Posted by probaway in Ebola

≈ 1 Comment

Tags

Coping with infectious disease, Creating vaccines, Ebola, Outbreak ends, Physical separation from disease, Storing and supplying vaccines, What's next?

[Click here] for all of Probaway’s EBOLA posts arranged by date. The recent posts will be at the top, and there is good information covered earlier and not repeated.

Ebola log chart of West Africa outbreak

This logarithmic chart updates the cases and deaths from the West Africa Ebola outbreak to November 29, 2015, and compares them to major historical wars and epidemics. – Click for bigger image.

The recent data used for this chart is from WHO Ebola Situation Report – 2 December 2015. “No confirmed cases were reported in the week to 29 November.” The numbers used in this chart each month were always from the current data, but the information WHO used in their data charts were updated as more accurate information came in from outlying areas. Because of that my graphs could be bumped around a bit from the most recently updated information, but probably any differences would be within the error bars of the original data.

The media has blathered their guilt toward the various authorities that were slow to respond to the Ebola outbreak, but if you look at this chart for March 20, 2014 you will see that there were about one hundred cases of Ebola. That is significant and a clear warning, but all other outbreaks of Ebola had been self-limiting because they were confined to rural areas. This outbreak quickly made it to more populous areas and thus could spread more easily. Another factor for WHO being slow to respond was that there were currently some 70 million AIDS/HIV victims that needed help. That is, there were approximately a million AIDS victims at that time for every Ebola victim, and those people were infectious too, and dying.

Here is what can be done and should be done soon.

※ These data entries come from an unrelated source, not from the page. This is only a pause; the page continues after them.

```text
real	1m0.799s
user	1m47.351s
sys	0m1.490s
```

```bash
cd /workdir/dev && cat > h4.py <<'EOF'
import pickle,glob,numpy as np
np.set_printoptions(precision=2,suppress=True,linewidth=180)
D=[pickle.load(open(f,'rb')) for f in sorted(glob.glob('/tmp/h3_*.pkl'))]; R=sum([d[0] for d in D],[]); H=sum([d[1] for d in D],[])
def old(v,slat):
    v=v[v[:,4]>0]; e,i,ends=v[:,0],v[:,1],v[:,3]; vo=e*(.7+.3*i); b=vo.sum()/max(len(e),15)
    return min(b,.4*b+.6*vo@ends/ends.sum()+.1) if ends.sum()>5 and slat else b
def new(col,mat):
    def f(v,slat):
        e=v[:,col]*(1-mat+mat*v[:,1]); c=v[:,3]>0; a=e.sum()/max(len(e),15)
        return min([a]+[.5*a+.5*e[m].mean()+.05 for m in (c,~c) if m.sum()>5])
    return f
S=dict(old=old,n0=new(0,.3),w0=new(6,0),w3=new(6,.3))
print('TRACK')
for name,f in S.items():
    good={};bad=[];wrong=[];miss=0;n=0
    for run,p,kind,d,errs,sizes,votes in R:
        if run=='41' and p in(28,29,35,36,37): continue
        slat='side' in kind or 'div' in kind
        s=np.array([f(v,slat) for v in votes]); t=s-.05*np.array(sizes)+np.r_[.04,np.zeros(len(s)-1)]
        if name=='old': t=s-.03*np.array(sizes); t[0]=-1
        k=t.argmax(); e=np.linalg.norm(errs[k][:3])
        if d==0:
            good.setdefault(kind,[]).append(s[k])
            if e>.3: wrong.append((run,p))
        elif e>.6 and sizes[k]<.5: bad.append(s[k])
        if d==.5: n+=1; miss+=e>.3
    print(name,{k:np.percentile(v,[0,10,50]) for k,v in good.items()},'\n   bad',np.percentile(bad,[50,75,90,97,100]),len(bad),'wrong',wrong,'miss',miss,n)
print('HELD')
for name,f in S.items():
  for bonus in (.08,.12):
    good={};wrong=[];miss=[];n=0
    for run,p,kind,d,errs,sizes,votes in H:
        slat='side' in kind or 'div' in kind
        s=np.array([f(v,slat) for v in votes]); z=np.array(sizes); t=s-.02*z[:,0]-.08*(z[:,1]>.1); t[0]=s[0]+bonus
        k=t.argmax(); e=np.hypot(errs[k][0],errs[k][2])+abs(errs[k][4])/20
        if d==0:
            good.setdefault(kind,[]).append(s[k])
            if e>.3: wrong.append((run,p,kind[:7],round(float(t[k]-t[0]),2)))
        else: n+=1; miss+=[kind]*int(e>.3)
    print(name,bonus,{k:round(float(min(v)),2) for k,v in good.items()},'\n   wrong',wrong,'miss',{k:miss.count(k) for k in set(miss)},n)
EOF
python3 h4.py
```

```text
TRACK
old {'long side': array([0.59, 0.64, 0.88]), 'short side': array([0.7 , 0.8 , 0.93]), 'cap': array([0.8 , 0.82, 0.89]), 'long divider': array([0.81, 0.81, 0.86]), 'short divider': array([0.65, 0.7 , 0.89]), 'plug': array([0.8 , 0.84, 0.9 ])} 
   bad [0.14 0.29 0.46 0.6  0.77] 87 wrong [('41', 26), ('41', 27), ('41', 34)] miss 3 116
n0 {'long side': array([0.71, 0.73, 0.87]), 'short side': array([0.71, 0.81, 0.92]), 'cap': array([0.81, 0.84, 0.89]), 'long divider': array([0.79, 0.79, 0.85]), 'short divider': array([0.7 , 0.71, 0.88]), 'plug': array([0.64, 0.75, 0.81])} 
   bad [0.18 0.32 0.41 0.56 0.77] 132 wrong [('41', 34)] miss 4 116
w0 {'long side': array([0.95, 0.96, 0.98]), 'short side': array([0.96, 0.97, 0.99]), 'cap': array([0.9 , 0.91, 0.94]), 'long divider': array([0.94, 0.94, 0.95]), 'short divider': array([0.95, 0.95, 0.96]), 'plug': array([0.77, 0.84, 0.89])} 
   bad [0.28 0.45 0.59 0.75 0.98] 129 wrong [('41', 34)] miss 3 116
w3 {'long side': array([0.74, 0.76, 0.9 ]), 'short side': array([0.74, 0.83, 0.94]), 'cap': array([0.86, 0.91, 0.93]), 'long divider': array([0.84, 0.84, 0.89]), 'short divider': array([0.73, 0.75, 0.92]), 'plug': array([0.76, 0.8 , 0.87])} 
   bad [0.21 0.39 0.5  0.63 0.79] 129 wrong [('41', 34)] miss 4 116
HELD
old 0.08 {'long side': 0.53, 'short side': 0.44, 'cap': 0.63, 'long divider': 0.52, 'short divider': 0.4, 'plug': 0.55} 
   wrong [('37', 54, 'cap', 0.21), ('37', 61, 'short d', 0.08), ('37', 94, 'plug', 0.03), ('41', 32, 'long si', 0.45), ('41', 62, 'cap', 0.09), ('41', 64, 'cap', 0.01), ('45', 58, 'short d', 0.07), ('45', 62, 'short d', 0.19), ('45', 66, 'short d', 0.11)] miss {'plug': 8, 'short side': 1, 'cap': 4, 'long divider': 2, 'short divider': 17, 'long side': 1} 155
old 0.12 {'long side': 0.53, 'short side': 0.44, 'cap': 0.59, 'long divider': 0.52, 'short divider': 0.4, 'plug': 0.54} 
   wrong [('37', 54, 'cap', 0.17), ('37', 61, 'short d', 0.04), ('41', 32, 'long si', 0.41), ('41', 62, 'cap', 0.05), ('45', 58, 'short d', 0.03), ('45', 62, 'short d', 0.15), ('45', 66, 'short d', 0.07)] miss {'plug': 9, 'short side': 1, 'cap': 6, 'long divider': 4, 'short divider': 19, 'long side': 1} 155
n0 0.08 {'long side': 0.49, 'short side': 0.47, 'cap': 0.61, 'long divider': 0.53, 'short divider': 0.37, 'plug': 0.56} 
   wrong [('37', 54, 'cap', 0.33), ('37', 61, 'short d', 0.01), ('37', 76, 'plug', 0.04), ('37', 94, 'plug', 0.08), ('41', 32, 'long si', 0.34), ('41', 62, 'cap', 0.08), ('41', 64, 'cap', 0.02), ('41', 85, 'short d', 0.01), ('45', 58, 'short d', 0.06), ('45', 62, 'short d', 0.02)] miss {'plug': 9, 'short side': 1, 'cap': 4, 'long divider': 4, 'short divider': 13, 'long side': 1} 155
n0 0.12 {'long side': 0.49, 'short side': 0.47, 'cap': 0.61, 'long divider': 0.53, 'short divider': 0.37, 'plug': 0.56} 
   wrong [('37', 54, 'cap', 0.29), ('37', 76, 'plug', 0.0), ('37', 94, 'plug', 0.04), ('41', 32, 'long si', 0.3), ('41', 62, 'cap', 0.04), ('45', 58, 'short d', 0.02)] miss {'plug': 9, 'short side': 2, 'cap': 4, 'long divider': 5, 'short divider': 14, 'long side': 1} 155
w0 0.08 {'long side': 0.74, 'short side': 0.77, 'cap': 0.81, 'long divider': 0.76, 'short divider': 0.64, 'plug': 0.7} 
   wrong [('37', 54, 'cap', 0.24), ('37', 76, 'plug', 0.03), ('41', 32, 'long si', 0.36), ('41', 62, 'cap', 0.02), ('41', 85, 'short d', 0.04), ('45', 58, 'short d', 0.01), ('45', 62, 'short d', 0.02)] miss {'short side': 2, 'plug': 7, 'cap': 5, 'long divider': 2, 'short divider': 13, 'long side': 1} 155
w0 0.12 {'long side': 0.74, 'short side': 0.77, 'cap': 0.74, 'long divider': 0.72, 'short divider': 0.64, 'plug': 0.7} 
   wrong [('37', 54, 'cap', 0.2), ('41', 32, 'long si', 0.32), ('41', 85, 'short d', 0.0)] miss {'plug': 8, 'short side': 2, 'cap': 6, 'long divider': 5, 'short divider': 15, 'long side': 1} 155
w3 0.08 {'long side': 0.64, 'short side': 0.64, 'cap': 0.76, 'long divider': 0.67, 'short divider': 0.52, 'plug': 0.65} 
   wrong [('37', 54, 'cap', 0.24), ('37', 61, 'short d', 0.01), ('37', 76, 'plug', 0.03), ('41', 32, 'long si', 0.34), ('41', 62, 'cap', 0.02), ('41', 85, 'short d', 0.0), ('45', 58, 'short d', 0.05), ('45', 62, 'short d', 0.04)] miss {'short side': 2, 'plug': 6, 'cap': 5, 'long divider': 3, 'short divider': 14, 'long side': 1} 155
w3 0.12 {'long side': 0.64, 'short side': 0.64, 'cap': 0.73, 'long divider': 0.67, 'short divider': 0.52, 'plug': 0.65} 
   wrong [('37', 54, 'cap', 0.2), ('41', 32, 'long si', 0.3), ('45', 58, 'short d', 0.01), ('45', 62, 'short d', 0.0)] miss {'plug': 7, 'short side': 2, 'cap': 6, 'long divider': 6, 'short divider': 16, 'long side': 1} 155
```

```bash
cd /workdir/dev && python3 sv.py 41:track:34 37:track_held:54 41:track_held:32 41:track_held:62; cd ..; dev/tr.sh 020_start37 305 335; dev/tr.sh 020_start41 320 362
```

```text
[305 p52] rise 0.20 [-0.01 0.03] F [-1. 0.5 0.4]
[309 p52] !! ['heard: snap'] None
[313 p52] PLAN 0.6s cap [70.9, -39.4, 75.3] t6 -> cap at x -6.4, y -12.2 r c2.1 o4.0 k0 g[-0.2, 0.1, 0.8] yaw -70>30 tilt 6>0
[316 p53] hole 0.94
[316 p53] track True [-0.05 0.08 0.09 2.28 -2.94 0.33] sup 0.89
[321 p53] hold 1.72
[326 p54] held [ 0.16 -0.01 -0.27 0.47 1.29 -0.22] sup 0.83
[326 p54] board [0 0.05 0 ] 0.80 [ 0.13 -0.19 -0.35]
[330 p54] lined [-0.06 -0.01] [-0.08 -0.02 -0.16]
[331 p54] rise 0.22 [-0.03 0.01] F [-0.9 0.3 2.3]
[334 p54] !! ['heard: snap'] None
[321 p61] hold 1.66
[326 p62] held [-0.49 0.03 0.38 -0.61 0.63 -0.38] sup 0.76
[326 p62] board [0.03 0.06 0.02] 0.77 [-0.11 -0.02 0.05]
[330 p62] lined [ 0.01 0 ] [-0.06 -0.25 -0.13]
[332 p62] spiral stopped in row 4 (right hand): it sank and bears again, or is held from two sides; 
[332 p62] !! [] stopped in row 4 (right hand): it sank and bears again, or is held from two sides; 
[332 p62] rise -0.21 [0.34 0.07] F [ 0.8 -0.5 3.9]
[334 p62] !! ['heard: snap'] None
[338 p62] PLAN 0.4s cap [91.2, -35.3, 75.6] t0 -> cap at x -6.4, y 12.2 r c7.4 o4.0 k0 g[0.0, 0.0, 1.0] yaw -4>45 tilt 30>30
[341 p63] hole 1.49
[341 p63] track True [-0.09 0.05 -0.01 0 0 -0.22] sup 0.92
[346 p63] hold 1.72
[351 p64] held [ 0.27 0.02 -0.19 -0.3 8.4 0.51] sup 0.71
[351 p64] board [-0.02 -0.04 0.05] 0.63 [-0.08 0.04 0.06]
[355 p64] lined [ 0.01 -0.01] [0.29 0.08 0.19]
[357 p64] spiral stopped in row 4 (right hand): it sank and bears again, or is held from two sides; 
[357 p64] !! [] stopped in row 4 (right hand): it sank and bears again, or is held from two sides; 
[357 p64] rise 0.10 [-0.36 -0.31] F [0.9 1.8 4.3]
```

  1. Create vaccines for all potential diseases. They need not be distributed, but if a few thousand doses were available they could reach outbreak victims within days.
  2. Create digital response packages for all potential diseases. This would be instantly available information such as handout flyers, posters, radio and TV announcements, doctor’s information packets on how to identify and treat the emergent disease. Public administrator packets could be created on what has worked in previous outbreaks.
  3. Make free medical care available to all people who have symptoms similar to the outbreak disease.
  4. Give free cell phones to people who have been exposed to contagious diseases. These phones could be worn on a necklace and be contacted every day, and the person checked for symptoms. It could have built-in symptom monitors.
  5. Search the world for disease-spreading behaviors, and promote safer methods for accomplishing the same thing. Create similar but safer funeral practices.

The lesson the CDC and WHO should have learned is that it is much cheaper in money spent and lives lost to kill a disease before it becomes epidemic. Now is the time to attack future disease outbreaks, while there is still the political interest needed for action. Kill diseases before they appear!!! That would have sounded impossible a year ago, but the development of vaccines to fight Ebola using modern CRISPR techniques proved it could be done in less than a year. It would now be possible to create vaccines for known diseases that haven’t yet moved from their wild sources to humans. When it becomes routine to create vaccines for these known human diseases it would make sense to search out and vaccinate animal reservoirs of probable disease vectors that would attack humans. If we can presently give animals routine antibiotics in their food to fatten them up, it would seem simple enough to add some vaccine that would prevent them from getting sick.

Until a vaccine is available – the only absolute prevention of an infectious disease is the physical separation of the virus from people.